Tonight the Painter explained, for the benefit of servants trying to slide behind the guests’ chairs to clear the dinner plates, that this was a famous quote from Moses.
“Señor Rivera, Mexico is in the Bible?” Poor Candelaria, the Painter sometimes makes a sport of her. Possibly in more ways than one.
A different Moses, he told her. Moisés Sáenz, in 1926. “Ten years of revolution may not have saved all the Mexican children, but at least we’ve saved them from the pope and the Italian Renaissance.”
“The Renaissance had its good points,” his wife maintained.
“Honestly, Friducha. Who needs all those fat little cherubs flying around?”
As a matter of fact she is painting one with cherubs now. They look like unruly children with wings. She never seems happy with what she’s painting, and talks to herself: “Oh boy, that won’t work. What a lot of shit. That looks like it came out of the ass of a dog.” Candelaria won’t go near her. Next to Mother’s Museum of Bad Words, Señora Frida could construct a pyramid.
But in her husband she has perfect confidence. She always says to the guests: “Damn all other artists to hell, Diego is the cultural revolution!” Even when some of her guests are among the damned. One time in her studio she said, “He’s very great. Don’t forget that, if you think you’re looking at a fat frog who won’t pick up his pants from the floor. His work is the whole thing. He’s doing what nobody could do before.” Maybe she heard Olunda complaining about him. Voices carry in this strange cement house.
She says Mexicans have trouble making friends with their history because we’re many different nations: Toltec, Aztec, Mayan, Oaxacan, Sonoran, all fighting each other from the very beginning. That’s why the Europeans and gringos could come in and walk over everything. “But Diego can take all those different people and make them into one Mexicanized patria,” she said. He paints that on the wall, so big you won’t forget.

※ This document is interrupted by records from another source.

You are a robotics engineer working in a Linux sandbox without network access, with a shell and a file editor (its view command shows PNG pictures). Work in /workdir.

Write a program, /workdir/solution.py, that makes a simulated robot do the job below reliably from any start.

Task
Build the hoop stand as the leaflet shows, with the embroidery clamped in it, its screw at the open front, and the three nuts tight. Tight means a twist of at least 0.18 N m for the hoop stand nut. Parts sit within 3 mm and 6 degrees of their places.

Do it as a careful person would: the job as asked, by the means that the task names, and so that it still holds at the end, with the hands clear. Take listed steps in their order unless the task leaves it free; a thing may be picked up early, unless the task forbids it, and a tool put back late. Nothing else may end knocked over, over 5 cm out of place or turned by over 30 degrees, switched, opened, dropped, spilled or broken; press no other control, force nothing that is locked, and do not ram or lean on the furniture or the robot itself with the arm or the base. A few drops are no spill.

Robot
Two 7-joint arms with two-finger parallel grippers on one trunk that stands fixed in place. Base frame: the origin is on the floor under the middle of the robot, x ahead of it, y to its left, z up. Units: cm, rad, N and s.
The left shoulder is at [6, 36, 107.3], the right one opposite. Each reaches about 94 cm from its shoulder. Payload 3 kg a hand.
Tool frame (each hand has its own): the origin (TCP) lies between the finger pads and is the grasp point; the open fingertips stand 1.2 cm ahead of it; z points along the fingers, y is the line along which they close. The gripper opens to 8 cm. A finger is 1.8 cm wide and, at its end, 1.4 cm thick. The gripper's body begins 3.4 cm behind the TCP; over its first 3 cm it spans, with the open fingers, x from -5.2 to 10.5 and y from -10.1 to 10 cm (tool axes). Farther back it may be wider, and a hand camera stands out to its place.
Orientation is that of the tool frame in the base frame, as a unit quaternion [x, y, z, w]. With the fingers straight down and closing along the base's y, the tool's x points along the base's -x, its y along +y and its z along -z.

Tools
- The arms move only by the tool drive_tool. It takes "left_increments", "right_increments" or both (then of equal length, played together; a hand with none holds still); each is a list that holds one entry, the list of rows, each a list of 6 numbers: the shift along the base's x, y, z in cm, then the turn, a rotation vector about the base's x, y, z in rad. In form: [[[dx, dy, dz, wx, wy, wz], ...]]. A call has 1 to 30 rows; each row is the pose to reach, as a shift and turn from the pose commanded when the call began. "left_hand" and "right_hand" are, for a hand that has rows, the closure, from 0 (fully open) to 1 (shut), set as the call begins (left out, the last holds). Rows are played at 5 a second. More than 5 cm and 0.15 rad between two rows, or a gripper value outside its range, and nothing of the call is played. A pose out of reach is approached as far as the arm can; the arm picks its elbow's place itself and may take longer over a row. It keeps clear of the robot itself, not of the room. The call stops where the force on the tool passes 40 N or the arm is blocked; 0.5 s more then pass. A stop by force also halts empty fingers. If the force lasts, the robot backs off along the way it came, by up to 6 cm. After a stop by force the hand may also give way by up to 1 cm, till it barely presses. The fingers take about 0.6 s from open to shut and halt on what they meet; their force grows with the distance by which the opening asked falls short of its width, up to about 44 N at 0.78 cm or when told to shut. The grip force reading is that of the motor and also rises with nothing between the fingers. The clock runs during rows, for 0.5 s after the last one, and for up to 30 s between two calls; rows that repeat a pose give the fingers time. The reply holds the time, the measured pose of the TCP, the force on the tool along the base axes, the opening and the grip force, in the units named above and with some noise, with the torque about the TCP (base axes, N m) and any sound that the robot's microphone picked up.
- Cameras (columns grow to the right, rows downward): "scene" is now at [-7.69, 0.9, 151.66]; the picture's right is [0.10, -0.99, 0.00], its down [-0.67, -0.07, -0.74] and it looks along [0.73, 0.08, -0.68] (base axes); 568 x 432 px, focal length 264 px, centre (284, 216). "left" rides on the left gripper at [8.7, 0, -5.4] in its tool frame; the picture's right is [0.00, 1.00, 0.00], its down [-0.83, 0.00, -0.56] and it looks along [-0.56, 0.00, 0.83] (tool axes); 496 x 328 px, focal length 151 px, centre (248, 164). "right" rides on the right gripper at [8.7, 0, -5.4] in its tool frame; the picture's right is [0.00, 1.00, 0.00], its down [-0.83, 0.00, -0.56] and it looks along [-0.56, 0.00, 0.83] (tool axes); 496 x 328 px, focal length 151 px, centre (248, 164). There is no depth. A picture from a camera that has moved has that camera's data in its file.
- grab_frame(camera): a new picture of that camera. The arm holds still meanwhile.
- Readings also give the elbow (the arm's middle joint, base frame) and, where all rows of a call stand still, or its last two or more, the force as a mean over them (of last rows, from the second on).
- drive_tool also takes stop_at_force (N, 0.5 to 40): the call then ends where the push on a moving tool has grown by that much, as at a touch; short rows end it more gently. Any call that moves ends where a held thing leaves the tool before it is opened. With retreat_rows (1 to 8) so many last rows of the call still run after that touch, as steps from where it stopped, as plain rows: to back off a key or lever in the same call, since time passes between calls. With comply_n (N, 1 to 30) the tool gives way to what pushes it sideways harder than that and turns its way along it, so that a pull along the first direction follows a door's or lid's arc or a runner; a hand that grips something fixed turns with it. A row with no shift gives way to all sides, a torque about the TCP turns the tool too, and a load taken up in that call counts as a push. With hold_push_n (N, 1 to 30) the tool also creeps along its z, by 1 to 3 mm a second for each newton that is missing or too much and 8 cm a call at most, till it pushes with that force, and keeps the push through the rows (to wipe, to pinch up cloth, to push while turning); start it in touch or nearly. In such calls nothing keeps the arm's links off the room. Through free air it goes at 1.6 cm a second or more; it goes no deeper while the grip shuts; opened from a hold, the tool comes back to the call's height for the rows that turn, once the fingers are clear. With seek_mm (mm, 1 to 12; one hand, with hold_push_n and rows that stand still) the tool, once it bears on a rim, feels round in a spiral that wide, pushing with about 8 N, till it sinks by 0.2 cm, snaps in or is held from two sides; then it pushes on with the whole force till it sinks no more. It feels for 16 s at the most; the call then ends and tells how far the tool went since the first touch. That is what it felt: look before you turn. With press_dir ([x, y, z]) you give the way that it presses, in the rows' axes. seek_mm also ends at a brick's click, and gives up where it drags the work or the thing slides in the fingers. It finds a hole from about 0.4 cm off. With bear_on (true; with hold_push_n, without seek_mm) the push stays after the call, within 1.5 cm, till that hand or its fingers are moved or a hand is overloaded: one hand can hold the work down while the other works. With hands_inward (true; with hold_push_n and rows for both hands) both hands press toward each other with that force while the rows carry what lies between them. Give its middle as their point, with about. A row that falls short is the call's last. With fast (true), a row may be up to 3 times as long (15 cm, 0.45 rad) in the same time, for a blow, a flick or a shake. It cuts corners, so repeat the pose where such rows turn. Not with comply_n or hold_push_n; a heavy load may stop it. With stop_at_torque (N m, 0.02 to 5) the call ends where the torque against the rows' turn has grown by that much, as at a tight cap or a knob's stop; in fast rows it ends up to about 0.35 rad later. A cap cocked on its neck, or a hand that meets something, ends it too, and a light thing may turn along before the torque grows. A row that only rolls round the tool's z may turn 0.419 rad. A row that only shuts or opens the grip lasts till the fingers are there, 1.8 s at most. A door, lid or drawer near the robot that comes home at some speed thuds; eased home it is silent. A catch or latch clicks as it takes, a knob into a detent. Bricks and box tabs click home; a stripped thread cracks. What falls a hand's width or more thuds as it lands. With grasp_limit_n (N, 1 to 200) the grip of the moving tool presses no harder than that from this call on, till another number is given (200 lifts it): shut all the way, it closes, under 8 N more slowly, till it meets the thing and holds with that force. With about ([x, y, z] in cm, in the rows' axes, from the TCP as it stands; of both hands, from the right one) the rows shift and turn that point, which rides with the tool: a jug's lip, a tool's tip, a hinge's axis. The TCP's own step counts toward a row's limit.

It explains a lot, what she said. Why he is much-discussed. And why some people want him torn down, not just gringos but also the Mexican boys in tejano hats who don’t want anyone saying they were born from between the legs of an Indian woman. He makes people feel things. How thrilling it must be, to tell the story of La Raza in bold colors and no apology: Indians walking out of history into the present, all in a line with their L-shaped noses, marching past Cortés into the vanishing point of their future.
9 April
President Cárdenas agrees with the Rivera dinner guests, it’s time to kick out the oil men. Mexican oil for the Mexican people now. The newspaper says the workers will only have to work eight hours a day from now on, and get a share of profits. Cárdenas even kicked out Big Chief Calles, boss of every Mexican president since the rocks of the earth were still warm. Now he can enjoy the company of his gringo business friends more than ever, because the president had him arrested and put on a plane to New York. “What a Boy Scout, that Cárdenas,” Olunda said. “Usually they just assassinate their rivals.”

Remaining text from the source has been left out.